Let $p$ be a prime number and let $F$ be a field with $\mbox{char}(F) \neq p$. Morandi defines the $p$-closure $F_p$ of $F$ as the composite of all the Galois extensions of $F$ (in some fixed algebraic closure $F^{\mbox{ac}}$ of $F$) of degree a power of $p$. He claims that if $L$ is a finite extension of $F$ such that $L \subseteq F_p$, then $[L : F]$ is a power of $p$. He proves this is the following way:

"$L = F(a_1, \ldots, a_n)$ for some $a_i \in L$. From the definition of $F_p$, for each $i$ there is a Galois extension $E_i/F$ such that $a_i \in E_i$ and $[E_i : F]$ is a power of $p$."
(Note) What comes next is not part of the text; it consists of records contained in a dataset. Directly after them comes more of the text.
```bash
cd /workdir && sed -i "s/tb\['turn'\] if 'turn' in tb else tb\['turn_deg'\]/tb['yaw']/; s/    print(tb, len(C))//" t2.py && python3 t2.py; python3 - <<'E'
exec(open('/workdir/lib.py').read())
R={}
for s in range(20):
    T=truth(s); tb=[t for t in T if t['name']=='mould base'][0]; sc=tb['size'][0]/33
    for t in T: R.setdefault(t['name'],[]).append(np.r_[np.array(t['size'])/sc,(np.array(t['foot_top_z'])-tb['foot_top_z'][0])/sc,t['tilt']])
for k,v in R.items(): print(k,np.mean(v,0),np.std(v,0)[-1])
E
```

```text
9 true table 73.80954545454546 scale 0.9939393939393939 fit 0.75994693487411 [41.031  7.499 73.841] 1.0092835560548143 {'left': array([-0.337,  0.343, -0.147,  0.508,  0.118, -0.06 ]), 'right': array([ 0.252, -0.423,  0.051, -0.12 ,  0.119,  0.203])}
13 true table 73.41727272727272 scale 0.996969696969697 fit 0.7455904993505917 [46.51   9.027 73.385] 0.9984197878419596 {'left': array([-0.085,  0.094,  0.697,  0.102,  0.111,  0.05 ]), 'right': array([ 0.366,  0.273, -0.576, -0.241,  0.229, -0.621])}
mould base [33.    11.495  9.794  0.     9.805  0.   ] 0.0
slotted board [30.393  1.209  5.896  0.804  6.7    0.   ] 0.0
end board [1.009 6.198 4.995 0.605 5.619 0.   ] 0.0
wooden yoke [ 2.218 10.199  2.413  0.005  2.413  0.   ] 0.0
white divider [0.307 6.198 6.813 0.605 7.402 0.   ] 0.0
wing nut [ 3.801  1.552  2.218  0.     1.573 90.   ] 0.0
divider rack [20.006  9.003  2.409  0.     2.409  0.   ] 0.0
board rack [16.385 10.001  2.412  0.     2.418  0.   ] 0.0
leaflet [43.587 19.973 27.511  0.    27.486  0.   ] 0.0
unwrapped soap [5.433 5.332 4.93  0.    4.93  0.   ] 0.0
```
I do not understand the bold implication. In general, if $K$ is the composite of some family $(K_j)_{j \in J}$ of fields, and $F(a_1, \ldots, a_n)$ is a subfield of $K$, then I see no reason why it should be that for each $i$ we have $a_i \in K_j$ for some $j \in J$. In fact, $K$ is not just the union of the $K_j$'s, but it can contains much more elements.

Thank you in advance for any suggestion.

P.S. Anyway, others ways to prove that "if $L$ is a finite extension of $F$ such that $L \subseteq F_p$, then $[L : F]$ is a power of $p$" are welcome.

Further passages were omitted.